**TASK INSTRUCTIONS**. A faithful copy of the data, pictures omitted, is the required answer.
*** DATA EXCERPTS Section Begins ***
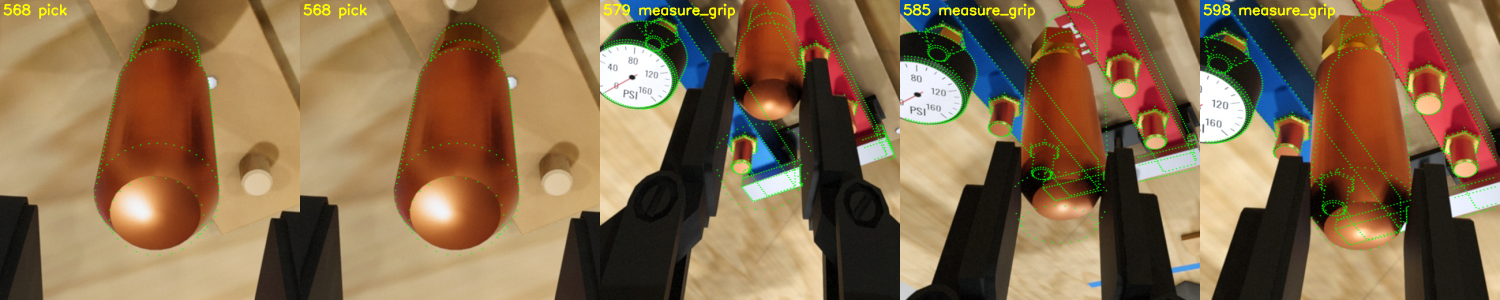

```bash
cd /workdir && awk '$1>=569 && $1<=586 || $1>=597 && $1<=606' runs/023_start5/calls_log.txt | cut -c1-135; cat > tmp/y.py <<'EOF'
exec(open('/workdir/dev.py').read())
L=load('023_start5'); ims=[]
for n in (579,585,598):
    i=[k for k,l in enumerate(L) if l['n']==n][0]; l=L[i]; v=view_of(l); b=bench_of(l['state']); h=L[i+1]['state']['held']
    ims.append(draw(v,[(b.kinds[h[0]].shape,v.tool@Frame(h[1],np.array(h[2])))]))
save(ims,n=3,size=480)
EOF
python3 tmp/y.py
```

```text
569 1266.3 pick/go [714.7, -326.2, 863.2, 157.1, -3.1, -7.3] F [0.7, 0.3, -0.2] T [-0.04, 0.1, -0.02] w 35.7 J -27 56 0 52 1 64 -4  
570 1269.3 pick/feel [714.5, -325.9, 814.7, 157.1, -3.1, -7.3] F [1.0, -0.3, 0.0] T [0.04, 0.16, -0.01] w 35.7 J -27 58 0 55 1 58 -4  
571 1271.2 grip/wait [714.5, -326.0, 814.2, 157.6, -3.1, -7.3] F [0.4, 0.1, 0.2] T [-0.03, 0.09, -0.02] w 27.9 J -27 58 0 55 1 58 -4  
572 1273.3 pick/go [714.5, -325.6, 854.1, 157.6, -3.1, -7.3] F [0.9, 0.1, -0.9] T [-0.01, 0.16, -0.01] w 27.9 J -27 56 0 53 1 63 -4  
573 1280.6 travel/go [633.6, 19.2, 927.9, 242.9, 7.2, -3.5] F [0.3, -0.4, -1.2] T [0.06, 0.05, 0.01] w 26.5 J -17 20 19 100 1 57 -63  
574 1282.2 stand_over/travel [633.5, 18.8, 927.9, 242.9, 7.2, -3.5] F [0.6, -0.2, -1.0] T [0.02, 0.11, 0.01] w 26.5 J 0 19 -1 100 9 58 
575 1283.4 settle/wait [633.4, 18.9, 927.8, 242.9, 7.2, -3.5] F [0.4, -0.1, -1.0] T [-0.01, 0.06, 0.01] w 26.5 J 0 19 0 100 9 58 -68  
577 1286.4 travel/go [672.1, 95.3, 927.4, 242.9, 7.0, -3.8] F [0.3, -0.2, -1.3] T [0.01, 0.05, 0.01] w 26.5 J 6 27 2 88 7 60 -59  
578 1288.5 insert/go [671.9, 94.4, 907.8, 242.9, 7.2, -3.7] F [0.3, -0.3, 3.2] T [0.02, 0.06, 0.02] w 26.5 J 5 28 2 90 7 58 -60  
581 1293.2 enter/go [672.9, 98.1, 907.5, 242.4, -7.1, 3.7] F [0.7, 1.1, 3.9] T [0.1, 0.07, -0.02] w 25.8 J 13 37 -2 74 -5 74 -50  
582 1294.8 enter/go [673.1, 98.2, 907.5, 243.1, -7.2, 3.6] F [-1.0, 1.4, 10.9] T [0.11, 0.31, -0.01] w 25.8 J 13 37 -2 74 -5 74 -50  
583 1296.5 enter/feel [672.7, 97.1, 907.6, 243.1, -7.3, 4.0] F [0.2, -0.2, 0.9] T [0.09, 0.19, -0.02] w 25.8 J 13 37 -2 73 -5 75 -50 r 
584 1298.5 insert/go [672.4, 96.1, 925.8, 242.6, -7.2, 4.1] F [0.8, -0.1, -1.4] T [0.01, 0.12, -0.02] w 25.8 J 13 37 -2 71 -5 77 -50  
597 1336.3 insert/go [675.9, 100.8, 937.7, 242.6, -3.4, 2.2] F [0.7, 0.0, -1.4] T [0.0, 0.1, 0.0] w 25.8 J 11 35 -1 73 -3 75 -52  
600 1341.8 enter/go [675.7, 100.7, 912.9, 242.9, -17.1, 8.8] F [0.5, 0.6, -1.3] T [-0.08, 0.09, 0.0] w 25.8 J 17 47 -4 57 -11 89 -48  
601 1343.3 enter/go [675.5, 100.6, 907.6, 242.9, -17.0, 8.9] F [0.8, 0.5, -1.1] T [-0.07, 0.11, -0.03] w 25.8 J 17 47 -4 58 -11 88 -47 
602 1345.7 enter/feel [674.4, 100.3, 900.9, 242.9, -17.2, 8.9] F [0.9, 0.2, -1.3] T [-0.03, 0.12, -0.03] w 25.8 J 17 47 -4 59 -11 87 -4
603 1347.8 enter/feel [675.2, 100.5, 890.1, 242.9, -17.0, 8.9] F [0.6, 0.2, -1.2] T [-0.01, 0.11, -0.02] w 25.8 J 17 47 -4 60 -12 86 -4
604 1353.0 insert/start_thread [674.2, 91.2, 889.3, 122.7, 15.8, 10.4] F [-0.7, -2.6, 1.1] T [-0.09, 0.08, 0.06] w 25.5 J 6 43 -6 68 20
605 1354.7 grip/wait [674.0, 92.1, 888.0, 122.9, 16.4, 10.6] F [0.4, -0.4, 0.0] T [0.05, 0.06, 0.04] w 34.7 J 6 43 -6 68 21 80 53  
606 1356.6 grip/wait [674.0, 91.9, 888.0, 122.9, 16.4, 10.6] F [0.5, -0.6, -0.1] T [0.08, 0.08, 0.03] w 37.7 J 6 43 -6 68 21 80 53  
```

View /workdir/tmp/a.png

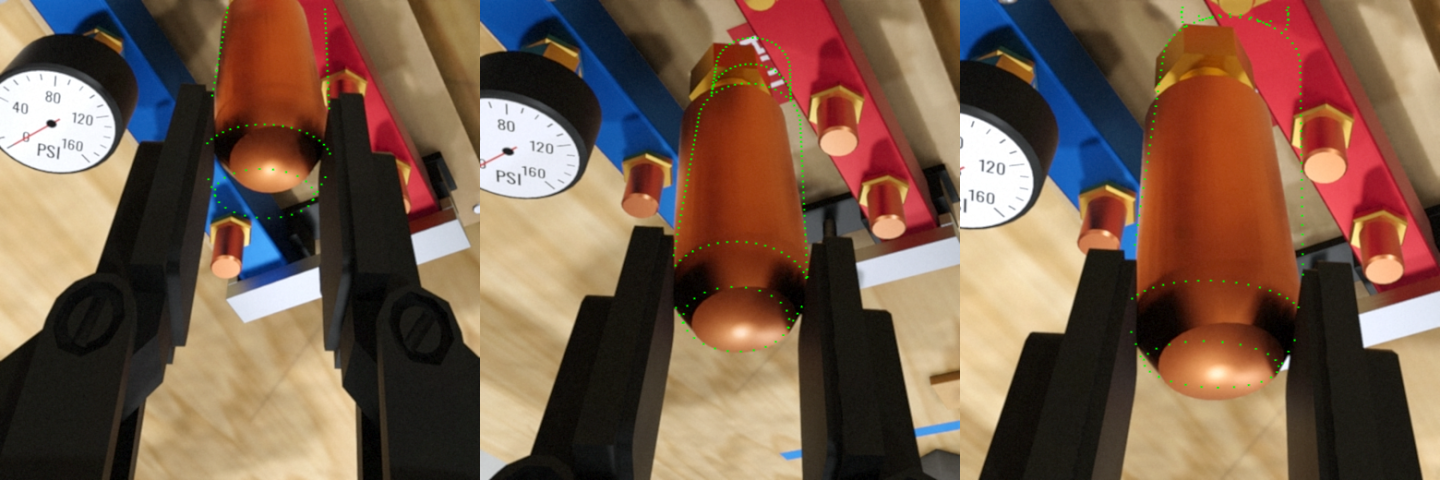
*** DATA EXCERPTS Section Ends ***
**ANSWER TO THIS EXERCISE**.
```bash
cd /workdir && awk '$1>=569 && $1<=586 || $1>=597 && $1<=606' runs/023_start5/calls_log.txt | cut -c1-135; cat > tmp/y.py <<'EOF'
exec(open('/workdir/dev.py').read())
L=load('023_start5'); ims=[]
for n in (579,585,598):
    i=[k for k,l in enumerate(L) if l['n']==n][0]; l=L[i]; v=view_of(l); b=bench_of(l['state']); h=L[i+1]['state']['held']
    ims.append(draw(v,[(b.kinds[h[0]].shape,v.tool@Frame(h[1],np.array(h[2])))]))
save(ims,n=3,size=480)
EOF
python3 tmp/y.py
```

```text
569 1266.3 pick/go [714.7, -326.2, 863.2, 157.1, -3.1, -7.3] F [0.7, 0.3, -0.2] T [-0.04, 0.1, -0.02] w 35.7 J -27 56 0 52 1 64 -4  
570 1269.3 pick/feel [714.5, -325.9, 814.7, 157.1, -3.1, -7.3] F [1.0, -0.3, 0.0] T [0.04, 0.16, -0.01] w 35.7 J -27 58 0 55 1 58 -4  
571 1271.2 grip/wait [714.5, -326.0, 814.2, 157.6, -3.1, -7.3] F [0.4, 0.1, 0.2] T [-0.03, 0.09, -0.02] w 27.9 J -27 58 0 55 1 58 -4  
572 1273.3 pick/go [714.5, -325.6, 854.1, 157.6, -3.1, -7.3] F [0.9, 0.1, -0.9] T [-0.01, 0.16, -0.01] w 27.9 J -27 56 0 53 1 63 -4  
573 1280.6 travel/go [633.6, 19.2, 927.9, 242.9, 7.2, -3.5] F [0.3, -0.4, -1.2] T [0.06, 0.05, 0.01] w 26.5 J -17 20 19 100 1 57 -63  
574 1282.2 stand_over/travel [633.5, 18.8, 927.9, 242.9, 7.2, -3.5] F [0.6, -0.2, -1.0] T [0.02, 0.11, 0.01] w 26.5 J 0 19 -1 100 9 58 
575 1283.4 settle/wait [633.4, 18.9, 927.8, 242.9, 7.2, -3.5] F [0.4, -0.1, -1.0] T [-0.01, 0.06, 0.01] w 26.5 J 0 19 0 100 9 58 -68  
577 1286.4 travel/go [672.1, 95.3, 927.4, 242.9, 7.0, -3.8] F [0.3, -0.2, -1.3] T [0.01, 0.05, 0.01] w 26.5 J 6 27 2 88 7 60 -59  
578 1288.5 insert/go [671.9, 94.4, 907.8, 242.9, 7.2, -3.7] F [0.3, -0.3, 3.2] T [0.02, 0.06, 0.02] w 26.5 J 5 28 2 90 7 58 -60  
581 1293.2 enter/go [672.9, 98.1, 907.5, 242.4, -7.1, 3.7] F [0.7, 1.1, 3.9] T [0.1, 0.07, -0.02] w 25.8 J 13 37 -2 74 -5 74 -50  
582 1294.8 enter/go [673.1, 98.2, 907.5, 243.1, -7.2, 3.6] F [-1.0, 1.4, 10.9] T [0.11, 0.31, -0.01] w 25.8 J 13 37 -2 74 -5 74 -50  
583 1296.5 enter/feel [672.7, 97.1, 907.6, 243.1, -7.3, 4.0] F [0.2, -0.2, 0.9] T [0.09, 0.19, -0.02] w 25.8 J 13 37 -2 73 -5 75 -50 r 
584 1298.5 insert/go [672.4, 96.1, 925.8, 242.6, -7.2, 4.1] F [0.8, -0.1, -1.4] T [0.01, 0.12, -0.02] w 25.8 J 13 37 -2 71 -5 77 -50  
597 1336.3 insert/go [675.9, 100.8, 937.7, 242.6, -3.4, 2.2] F [0.7, 0.0, -1.4] T [0.0, 0.1, 0.0] w 25.8 J 11 35 -1 73 -3 75 -52  
600 1341.8 enter/go [675.7, 100.7, 912.9, 242.9, -17.1, 8.8] F [0.5, 0.6, -1.3] T [-0.08, 0.09, 0.0] w 25.8 J 17 47 -4 57 -11 89 -48  
601 1343.3 enter/go [675.5, 100.6, 907.6, 242.9, -17.0, 8.9] F [0.8, 0.5, -1.1] T [-0.07, 0.11, -0.03] w 25.8 J 17 47 -4 58 -11 88 -47 
602 1345.7 enter/feel [674.4, 100.3, 900.9, 242.9, -17.2, 8.9] F [0.9, 0.2, -1.3] T [-0.03, 0.12, -0.03] w 25.8 J 17 47 -4 59 -11 87 -4
603 1347.8 enter/feel [675.2, 100.5, 890.1, 242.9, -17.0, 8.9] F [0.6, 0.2, -1.2] T [-0.01, 0.11, -0.02] w 25.8 J 17 47 -4 60 -12 86 -4
604 1353.0 insert/start_thread [674.2, 91.2, 889.3, 122.7, 15.8, 10.4] F [-0.7, -2.6, 1.1] T [-0.09, 0.08, 0.06] w 25.5 J 6 43 -6 68 20
605 1354.7 grip/wait [674.0, 92.1, 888.0, 122.9, 16.4, 10.6] F [0.4, -0.4, 0.0] T [0.05, 0.06, 0.04] w 34.7 J 6 43 -6 68 21 80 53  
606 1356.6 grip/wait [674.0, 91.9, 888.0, 122.9, 16.4, 10.6] F [0.5, -0.6, -0.1] T [0.08, 0.08, 0.03] w 37.7 J 6 43 -6 68 21 80 53  
```

View /workdir/tmp/a.png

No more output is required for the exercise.